L'entreprise est assez honorable pour la nation . Elle contribue à nous assurer l'honneur de rendre notre langue, la langue des étrangers, et puisque c'est la seule gloire qui nous reste, il ne faut pas la négliger .
Permettez-moi donc de vous importuner encore, pour savoir quels effets je pourrais prendre . Je supporterais volontiers la perte qu'on pourrait y faire ; et vous pourriez aisément avoir la bonté de faire cet arrangement . Ne pourrait-on pas, par exemple, me donner pour quatre cents louis d'effets, pour m'être délivrés dans six mois ? Ces effets demeureraient entre vos mains .
En ce cas, ne pourriez-vous pas avoir la bonté de fournir pour trois cents louis de billets, payables dans trois termes, cent louis dans trois mois, cent dans six mois, et cent dans neuf ? Je me rendrais même responsable de ces trois cents louis, et l'on tirerait des cent autres ce qu'on pourrait . C'est un objet bien médiocre .

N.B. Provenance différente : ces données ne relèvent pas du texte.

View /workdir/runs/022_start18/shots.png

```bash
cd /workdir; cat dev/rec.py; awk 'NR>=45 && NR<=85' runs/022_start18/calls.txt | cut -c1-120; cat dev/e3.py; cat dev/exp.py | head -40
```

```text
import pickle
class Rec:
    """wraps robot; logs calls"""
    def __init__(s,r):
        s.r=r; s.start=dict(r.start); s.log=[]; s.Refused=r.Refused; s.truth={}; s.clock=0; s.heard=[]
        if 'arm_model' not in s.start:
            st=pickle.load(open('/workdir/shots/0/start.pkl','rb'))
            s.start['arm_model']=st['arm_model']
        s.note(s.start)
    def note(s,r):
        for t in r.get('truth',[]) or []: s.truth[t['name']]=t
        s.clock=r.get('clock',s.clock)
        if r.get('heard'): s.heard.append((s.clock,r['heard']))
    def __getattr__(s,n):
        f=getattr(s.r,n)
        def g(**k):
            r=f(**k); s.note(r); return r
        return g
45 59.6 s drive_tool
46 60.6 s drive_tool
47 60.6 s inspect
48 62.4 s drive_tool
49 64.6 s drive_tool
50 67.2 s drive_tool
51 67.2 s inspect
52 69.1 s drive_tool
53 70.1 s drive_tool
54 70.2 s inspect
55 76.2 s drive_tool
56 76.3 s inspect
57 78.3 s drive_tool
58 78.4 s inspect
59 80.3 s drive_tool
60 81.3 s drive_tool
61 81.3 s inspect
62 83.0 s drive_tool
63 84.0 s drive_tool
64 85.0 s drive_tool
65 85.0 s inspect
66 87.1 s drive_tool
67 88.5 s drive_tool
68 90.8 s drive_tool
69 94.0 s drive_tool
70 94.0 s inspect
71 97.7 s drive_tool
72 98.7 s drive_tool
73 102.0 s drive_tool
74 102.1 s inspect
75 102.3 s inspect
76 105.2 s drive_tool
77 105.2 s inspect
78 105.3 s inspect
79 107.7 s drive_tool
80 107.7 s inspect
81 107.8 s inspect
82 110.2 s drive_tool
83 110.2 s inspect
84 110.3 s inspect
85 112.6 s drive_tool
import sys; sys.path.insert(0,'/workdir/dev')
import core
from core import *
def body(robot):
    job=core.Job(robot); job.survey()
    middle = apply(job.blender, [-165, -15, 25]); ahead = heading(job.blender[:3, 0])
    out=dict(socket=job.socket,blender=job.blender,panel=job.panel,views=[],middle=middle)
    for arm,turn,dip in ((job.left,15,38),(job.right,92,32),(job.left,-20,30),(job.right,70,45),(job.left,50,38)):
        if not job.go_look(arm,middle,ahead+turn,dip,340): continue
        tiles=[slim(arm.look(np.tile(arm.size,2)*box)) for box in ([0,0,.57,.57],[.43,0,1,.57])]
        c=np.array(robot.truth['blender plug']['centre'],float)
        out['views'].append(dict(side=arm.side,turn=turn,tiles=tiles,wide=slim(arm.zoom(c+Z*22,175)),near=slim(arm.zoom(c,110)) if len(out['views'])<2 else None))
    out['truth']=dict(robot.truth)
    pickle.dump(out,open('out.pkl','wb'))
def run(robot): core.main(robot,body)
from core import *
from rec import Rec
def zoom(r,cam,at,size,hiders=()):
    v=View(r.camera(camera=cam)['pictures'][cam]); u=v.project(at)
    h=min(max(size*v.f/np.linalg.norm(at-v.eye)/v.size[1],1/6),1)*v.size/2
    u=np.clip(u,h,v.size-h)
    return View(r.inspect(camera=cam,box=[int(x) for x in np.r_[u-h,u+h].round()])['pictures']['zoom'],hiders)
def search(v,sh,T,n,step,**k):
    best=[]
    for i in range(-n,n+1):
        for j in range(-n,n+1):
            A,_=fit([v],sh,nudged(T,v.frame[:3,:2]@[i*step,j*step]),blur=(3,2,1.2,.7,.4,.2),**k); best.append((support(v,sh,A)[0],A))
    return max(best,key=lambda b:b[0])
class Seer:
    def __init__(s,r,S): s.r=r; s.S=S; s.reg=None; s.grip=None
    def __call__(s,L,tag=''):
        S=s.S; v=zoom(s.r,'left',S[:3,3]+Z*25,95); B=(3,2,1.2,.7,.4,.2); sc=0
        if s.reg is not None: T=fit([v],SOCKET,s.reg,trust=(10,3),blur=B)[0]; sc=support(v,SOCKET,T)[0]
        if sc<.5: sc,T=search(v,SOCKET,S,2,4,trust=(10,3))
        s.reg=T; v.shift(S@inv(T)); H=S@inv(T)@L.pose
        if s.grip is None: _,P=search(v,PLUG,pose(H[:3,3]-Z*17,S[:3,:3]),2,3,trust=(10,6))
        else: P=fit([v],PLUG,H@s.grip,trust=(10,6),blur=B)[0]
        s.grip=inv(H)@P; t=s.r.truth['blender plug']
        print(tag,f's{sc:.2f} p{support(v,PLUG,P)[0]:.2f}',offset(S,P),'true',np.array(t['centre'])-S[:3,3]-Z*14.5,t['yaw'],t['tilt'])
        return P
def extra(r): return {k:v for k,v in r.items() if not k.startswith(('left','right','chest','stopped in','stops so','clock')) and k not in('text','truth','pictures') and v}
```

Mais l'entreprise qu'on se propose, étant d'environ cinquante mille francs , et ayant résolu de ne pas recevoir un sou du public avant l'exécution, nous sommes obligés de nous assurer quelques secours . Je vous demande en grâce que la modicité de l'objet ne vous rebute pas, vous ferez une très belle action dont le public vous saura gré ; c'est une chose à laquelle vous êtes accoutumé .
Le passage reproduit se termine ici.